Tektronix AFG3022C (LAN Discovery)

  • Static IP: Assigned 169.254.105.101 for direct peer-to-peer connection.
  • VXI-11: Ensure the VXI-11 server is enabled in the network settings.

The "AUTO" Discovery Process

We validated the HAL's ability to find these instruments without any hardcoded addresses.
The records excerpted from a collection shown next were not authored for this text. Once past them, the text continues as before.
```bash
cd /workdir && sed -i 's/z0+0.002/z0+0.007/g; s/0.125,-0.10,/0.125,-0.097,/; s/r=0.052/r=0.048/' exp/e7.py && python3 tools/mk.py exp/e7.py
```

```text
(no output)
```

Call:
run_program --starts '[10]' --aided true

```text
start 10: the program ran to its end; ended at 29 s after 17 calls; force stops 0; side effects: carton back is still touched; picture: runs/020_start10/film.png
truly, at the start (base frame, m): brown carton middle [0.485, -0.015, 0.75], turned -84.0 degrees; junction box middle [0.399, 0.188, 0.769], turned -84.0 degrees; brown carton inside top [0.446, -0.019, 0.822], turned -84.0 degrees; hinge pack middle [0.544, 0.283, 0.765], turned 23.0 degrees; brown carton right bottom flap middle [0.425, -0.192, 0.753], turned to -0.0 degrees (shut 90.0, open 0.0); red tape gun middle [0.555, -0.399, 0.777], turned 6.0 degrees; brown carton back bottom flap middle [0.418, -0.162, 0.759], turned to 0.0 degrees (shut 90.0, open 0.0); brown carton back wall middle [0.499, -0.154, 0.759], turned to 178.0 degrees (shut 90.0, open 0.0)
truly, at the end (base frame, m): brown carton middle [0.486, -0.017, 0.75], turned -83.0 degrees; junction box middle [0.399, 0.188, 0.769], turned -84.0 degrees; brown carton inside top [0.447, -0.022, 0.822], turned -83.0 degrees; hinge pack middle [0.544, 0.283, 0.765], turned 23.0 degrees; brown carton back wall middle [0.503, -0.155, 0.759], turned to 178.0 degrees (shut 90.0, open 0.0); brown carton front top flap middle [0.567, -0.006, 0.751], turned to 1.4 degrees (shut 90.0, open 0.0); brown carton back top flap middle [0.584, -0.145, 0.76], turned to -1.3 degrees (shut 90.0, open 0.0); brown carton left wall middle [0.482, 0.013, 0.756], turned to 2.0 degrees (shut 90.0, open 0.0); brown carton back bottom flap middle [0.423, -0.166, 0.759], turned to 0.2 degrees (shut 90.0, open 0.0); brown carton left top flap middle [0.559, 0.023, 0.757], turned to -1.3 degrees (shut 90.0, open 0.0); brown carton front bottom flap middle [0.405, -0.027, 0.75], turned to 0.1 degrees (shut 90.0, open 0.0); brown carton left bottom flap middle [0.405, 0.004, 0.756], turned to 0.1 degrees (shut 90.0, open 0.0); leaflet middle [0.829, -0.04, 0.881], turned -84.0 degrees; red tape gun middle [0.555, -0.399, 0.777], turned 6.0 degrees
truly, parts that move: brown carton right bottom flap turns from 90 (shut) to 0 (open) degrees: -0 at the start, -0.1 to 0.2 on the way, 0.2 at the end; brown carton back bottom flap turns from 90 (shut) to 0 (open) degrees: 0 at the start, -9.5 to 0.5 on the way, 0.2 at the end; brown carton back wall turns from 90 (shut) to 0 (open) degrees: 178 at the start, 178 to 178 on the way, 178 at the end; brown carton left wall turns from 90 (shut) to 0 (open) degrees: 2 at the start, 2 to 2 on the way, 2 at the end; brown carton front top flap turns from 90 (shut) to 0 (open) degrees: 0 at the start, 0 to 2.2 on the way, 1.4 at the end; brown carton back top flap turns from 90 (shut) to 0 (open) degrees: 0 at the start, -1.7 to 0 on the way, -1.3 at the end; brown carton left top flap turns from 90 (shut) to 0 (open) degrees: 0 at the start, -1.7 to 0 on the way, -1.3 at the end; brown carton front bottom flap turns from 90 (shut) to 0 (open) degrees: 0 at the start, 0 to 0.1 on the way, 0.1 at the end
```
How it works (Step-by-Step):

  1. USB Scan: The HAL calls pyvisa.ResourceManager().list_resources() to find the DSOX on the USB bus.
  2. Smart LAN Probe: If an instrument (like the AFG) isn't on USB, the HAL performs a Smart ARP Scan of the local subnet (169.254.x.x).
  3. Identity Verification: The HAL connects to every found address and queries *IDN?.
  4. Type-Aware Routing: Even if the scan finds multiple Keysight or Tektronix devices, it only returns a match that fits the requested category (e.g., ignoring a Scope when a Signal Generator is requested).

Validation Script

The final validation used zero hardcoded addresses:

from instrumation.factory import get_instrument

# 1. The HAL 'hunts' for the Signal Generator and Scope
afg = get_instrument("AUTO", "SG") 
dso = get_instrument("AUTO", "SCOPE")

print(f"AFG Found at: {afg.resource}")
print(f"DSO Found at: {dso.resource}")

# 2. Standard Loopback Procedure
afg.preset()
afg.set_waveform("SQU")
afg.set_frequency(100e3)
afg.set_voltage(1.5)
afg.set_output(True)

dso.auto_scale()
trace = dso.get_waveform(1)

# 4. Data Analysis & Visualization
import numpy as np
import matplotlib.pyplot as plt

y_data = np.array(trace.value)
x_data = np.linspace(0, 1, len(y_data)) 

plt.figure(figsize=(12, 6))
plt.plot(x_data, y_data, color='#007AFF', label='CH1 (AFG Output)')
plt.title("AFG to DSOX Loopback Validation")
plt.xlabel("Normalized Time")
plt.ylabel("Amplitude (Volts)")
plt.grid(True, linestyle='--', alpha=0.7)
plt.savefig("../assets/afg_dso_loopback.png")
plt.show()

# 5. Cleanup
afg.set_output(False)

Results

The experiment successfully verified that AUTO mode is robust for both high-speed USB-TMC and network-based VXI-11 protocols.

Visual Validation

AFG to DSOX Loopback

Conclusion

The instrumation HAL now supports true plug-and-play operation for the entire RF test bench. By combining ARP probing with USB scanning, the system eliminates the need for manual IP configuration in test scripts.